The Philippine stock market and the peso both plunged after the emergency declaration.

In Washington, the State Department said it was monitoring the situation. "We firmly support the rule of law and constitutional government. Violence should be avoided," spokeswoman Janelle Hironimus said.

Military chiefs said they backed the democratically elected Arroyo. They arrested an army general, who leads elite special forces unit, for alleged involvement in a coup plot and ensured that a marine colonel was in his barracks.

"We have reduced the threat," army chief of staff Gen. Generoso Senga said. "We cannot say that it has been stopped."

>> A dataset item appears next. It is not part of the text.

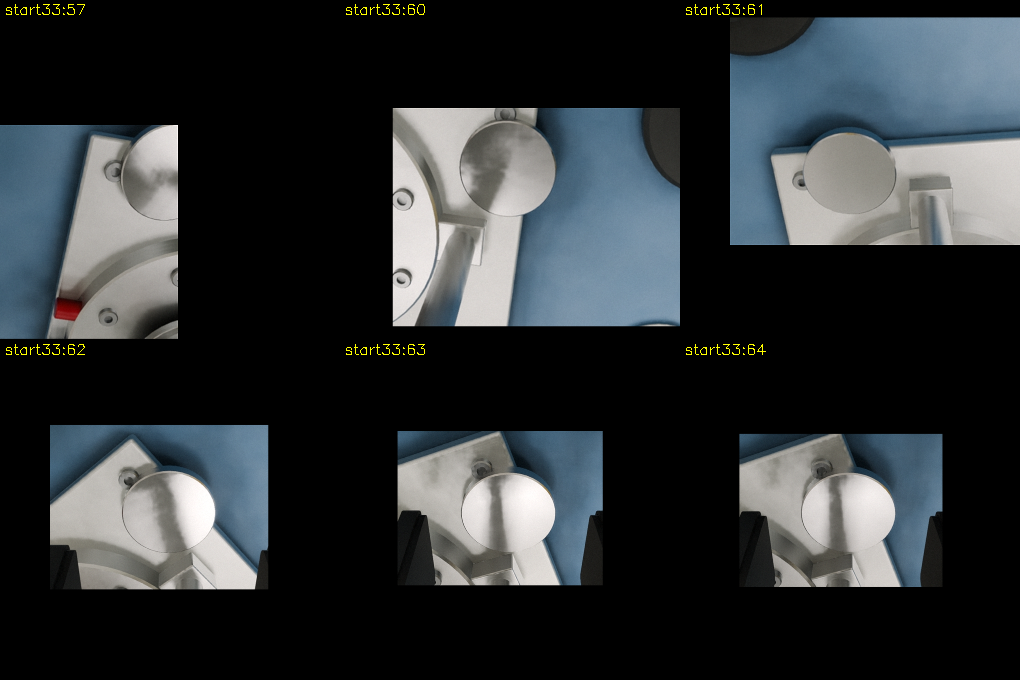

An unspecified number of other people also were taken into custody, and police were seeking eight to 10 more, said Arroyo chief of staff Mike Defensor.

Already-tight security was bolstered in the capital. The government canceled rally permits and told schools to call off classes, aiming to keep the opposition from exploiting the scheduled demonstrations commemorating the 20th anniversary of the peaceful revolt that ousted dictator Ferdinand Marcos.

Extra barbed wire and shipping containers were set up on roads leading to Malacanang, the presidential palace, and only essential staff were allowed in. Security council members had to leave their cars outside and walk into the compound.

Checkpoints appeared around the capital. Media were barred from the main military headquarters, Camp Aguinaldo, where reinforcements arrived in eight armored personnel carriers. An armored personnel carrier sat outside the marines' camp, with a truckload of marines in full battle gear nearby.

Police already were on high alert nationwide as widespread reports of a coup plot have circulated for more than a week; even elementary school students were discussing it in detail.

Army chief Lt. Gen. Hermogenes Esperon has said 14 junior officers were identified as being involved in a plot that included establishing a revolutionary government after Arroyo was forcibly removed and abolishing "democratic institutions."

The unusual security measures included efforts to shift former President Joseph Estrada, ousted by a second popular revolt in 2001, from a hospital where he was taken for eye surgery on Friday back to house detention. He has been on trial for alleged corruption. Estrada refused to leave the hospital.

Arroyo, who succeeded Estrada in January 2001, survived three impeachment bids in September over massive corruption and vote-rigging. Opposition groups have continued to call for her resignation.